Giugni's was a modern vision, influenced by the American experience (the Wagner Law of 1935, the spearhead of the age of FD Roosevelt) and aimed at recognizing trade union freedoms in the workplace through their attribution to the external trade union (which can convene the assembly during working hours, collect membership fees, appoint company representatives, guarantee paid leave to its production managers, disseminate propaganda material, etc.).

But the most important news was theArticle 28, (which was inspired by the injunction of the American courts), which admitted urgent judicial action, promoted by the unions, to remove anti-union behavior, the existence of which fell within the judge's discretionary assessment. 

Since then the Statute has had some legislative changes; some important regulations have been subjected to a repeal referendum; its ''re-foundation'' was awaited in vain in the context of a Statute of works, desired by many (even in these hours) but remained among the ''disappointed hopes''. 

Starting with the older modifications, it is modified placement rules, which, in articles 33 and 34 (Title V), recognized the State as the only intermediary between job demand and supply which operated according to the rankings included in numerical lists, while the call by name was allowed in a few and limited cases.
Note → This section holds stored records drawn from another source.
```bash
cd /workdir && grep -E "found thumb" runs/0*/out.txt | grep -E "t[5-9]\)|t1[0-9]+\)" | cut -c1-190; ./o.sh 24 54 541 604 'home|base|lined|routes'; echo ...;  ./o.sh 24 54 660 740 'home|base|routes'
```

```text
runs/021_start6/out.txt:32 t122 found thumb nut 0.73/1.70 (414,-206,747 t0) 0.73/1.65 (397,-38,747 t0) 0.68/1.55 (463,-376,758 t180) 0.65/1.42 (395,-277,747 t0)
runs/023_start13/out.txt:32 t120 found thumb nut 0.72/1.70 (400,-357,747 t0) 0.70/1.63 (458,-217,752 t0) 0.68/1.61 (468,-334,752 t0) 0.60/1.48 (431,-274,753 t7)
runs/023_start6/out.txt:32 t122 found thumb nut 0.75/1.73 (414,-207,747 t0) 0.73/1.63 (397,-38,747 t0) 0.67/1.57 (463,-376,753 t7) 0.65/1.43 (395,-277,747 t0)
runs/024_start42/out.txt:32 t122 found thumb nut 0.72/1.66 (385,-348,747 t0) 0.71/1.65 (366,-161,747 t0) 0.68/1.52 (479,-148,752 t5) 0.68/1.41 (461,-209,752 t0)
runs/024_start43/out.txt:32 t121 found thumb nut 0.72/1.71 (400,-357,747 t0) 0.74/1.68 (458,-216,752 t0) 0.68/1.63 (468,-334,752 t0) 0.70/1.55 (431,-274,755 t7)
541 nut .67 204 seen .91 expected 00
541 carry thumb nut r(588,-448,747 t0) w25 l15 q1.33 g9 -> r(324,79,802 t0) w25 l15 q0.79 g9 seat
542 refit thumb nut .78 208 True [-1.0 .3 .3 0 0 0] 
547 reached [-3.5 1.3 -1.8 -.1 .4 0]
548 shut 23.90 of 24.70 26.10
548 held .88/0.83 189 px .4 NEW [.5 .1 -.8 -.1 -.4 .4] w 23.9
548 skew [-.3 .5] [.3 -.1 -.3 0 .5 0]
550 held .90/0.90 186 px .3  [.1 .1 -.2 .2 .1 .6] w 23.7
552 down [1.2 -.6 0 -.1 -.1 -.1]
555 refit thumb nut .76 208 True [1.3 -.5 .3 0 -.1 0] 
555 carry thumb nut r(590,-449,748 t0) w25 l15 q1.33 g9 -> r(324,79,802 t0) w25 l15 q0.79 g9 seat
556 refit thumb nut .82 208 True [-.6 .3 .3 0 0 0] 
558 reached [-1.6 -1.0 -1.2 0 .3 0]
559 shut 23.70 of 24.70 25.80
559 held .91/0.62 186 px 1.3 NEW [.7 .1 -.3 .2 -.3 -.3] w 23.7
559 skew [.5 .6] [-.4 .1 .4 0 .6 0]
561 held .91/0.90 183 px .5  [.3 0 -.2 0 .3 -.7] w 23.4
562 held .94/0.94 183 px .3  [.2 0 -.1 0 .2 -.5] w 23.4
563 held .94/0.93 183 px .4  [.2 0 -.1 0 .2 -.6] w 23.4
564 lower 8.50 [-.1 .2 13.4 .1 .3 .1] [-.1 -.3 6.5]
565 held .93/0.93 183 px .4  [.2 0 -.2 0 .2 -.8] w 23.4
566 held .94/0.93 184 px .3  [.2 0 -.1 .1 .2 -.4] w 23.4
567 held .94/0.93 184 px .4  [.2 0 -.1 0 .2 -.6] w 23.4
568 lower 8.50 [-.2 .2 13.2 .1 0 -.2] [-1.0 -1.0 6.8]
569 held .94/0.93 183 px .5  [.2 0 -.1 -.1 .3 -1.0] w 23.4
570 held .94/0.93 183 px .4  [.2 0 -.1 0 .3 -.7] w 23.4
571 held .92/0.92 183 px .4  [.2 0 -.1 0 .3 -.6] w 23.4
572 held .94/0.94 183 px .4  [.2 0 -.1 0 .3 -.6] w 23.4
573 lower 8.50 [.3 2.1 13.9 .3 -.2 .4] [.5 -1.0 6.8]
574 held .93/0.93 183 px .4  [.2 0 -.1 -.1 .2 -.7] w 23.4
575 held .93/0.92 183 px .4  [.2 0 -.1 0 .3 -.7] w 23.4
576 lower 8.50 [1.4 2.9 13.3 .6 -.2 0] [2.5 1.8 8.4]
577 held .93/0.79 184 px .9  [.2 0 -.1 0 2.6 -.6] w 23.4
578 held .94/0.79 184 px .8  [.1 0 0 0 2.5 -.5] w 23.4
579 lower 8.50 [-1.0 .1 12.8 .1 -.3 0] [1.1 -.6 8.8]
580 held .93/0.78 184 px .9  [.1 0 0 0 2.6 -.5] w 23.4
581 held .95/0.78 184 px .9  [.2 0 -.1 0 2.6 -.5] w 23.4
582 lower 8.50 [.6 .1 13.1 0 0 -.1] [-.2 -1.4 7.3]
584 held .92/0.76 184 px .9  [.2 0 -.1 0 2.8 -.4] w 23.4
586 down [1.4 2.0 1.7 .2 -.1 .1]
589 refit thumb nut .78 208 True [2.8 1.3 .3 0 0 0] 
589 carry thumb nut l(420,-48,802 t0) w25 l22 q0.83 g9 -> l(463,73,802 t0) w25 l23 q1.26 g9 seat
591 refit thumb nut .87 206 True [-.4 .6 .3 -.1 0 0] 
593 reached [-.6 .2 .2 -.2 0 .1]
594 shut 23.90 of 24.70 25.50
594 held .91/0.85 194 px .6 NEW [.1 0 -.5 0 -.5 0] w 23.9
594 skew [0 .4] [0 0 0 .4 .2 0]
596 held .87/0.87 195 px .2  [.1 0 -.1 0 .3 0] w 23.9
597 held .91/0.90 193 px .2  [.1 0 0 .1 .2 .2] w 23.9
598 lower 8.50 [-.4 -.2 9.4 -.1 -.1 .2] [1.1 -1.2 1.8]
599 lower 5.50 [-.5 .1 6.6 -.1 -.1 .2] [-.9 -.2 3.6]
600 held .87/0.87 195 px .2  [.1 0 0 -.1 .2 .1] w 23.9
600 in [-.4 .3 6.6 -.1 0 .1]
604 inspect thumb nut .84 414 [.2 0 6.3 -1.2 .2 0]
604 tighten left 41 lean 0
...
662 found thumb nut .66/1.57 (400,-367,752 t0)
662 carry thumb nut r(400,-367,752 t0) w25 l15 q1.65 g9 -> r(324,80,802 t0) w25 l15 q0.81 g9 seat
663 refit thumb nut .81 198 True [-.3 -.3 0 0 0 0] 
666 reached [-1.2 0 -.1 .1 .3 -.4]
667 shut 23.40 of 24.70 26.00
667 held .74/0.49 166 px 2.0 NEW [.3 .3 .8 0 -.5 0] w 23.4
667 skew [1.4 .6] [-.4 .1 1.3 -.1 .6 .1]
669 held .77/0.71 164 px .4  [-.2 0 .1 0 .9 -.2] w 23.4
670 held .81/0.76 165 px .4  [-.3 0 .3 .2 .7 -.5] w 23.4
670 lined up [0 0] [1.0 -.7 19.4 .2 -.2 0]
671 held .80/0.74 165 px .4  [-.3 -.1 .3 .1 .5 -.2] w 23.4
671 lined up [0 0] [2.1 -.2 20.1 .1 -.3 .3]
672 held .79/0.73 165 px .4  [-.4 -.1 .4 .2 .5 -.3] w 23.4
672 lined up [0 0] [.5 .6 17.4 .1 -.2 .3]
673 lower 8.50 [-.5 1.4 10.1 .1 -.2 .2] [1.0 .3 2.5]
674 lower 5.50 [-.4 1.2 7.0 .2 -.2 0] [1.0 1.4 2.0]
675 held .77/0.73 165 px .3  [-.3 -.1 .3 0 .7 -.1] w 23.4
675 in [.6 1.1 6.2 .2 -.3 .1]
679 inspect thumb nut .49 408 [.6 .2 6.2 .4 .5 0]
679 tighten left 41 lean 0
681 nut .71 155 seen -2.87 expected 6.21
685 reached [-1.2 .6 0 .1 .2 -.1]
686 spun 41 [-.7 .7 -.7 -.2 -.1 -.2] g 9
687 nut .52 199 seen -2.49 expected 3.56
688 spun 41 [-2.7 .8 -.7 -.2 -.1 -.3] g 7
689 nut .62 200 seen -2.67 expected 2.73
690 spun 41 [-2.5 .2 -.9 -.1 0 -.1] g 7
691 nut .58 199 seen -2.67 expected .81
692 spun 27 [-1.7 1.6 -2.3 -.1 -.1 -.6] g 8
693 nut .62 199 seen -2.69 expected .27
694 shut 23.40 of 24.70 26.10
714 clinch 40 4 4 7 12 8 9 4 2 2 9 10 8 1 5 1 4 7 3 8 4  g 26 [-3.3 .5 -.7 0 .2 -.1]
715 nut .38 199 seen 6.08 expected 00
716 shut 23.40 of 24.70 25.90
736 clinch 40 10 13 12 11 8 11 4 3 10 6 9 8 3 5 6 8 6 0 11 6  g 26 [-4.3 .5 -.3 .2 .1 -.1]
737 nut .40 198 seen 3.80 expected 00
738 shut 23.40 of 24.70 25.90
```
A baroque statist approach, unapplied and inefficient, fortunately overwhelmed by European directives. 

It was then the turn of the jobs act to change some provisions that have become outdated over time: article 4 (Audiovisual systems) referring to remote controls, challenged by modern technologies; Article 13 (Duties of the worker) making it more flexible ius variandi of the employer to allow for greater mobility of staff in the changing company. Finally, it has changed the article 18 (Reintegration into the workplace) on the subject of the regulation of unjustified dismissals. One could say that this change led to another Thirty Years' War (characterized by strikes, demonstrations, referendums and even some sacrifice of innocent lives).

Today article 18, in its general application, has been largely renewed by law n.92/2012. On the sidelines, dgls n.23 of 2015 introduced a different one regulation of individual dismissal (with some references to collective redundancies) to apply to employees hired from 7 March of that year with an open-ended contract with increasing protection.

Constitutional jurisprudence has already modified an important rule which was the predictability of costs in the event of dismissal deemed unjustified. But the most destabilizing modifications of the law n.300 are derived from the outcome of the abrogative referendums of 1995 concerning article 19 (Constitution of company union representatives) and article 36 (union contributions). After the repeal by referendum, the membership fee collection system it has remained intact in collective bargaining (however through agreements with social security institutions, now incorporated in INPS, it has also been extended to association withholding taxes on pensions).

The changes made to article 19, through the same referendum initiative, remain an unhealed wound and constitute, in the opinion of the writer, a real destabilization of the institutional system envisaged by the Statute. The repealed paragraph referred to the ''associations adhering to the most representative confederations at the national level'': with this provision the ''living law'' had arrived at a real legal system based on the criterion of greater representativeness, as a fact emerging from the actual reality, regardless of the requisites and procedures envisaged by article 39 of the Constitution, a rule that has become obsolete, due to the simple fact that the trade union system has taken a different path from the one envisaged therein. 

The mutilation of Article 19 has opened Pandora's box and produced the multiplication of the number of collective agreements, defined as ''pirates'', but applied at the corporate level. A remedy is being sought for this situation, but it is difficult to find one without applying article 39 of the Constitution, however considered inapplicable to the inter-union order established after the war.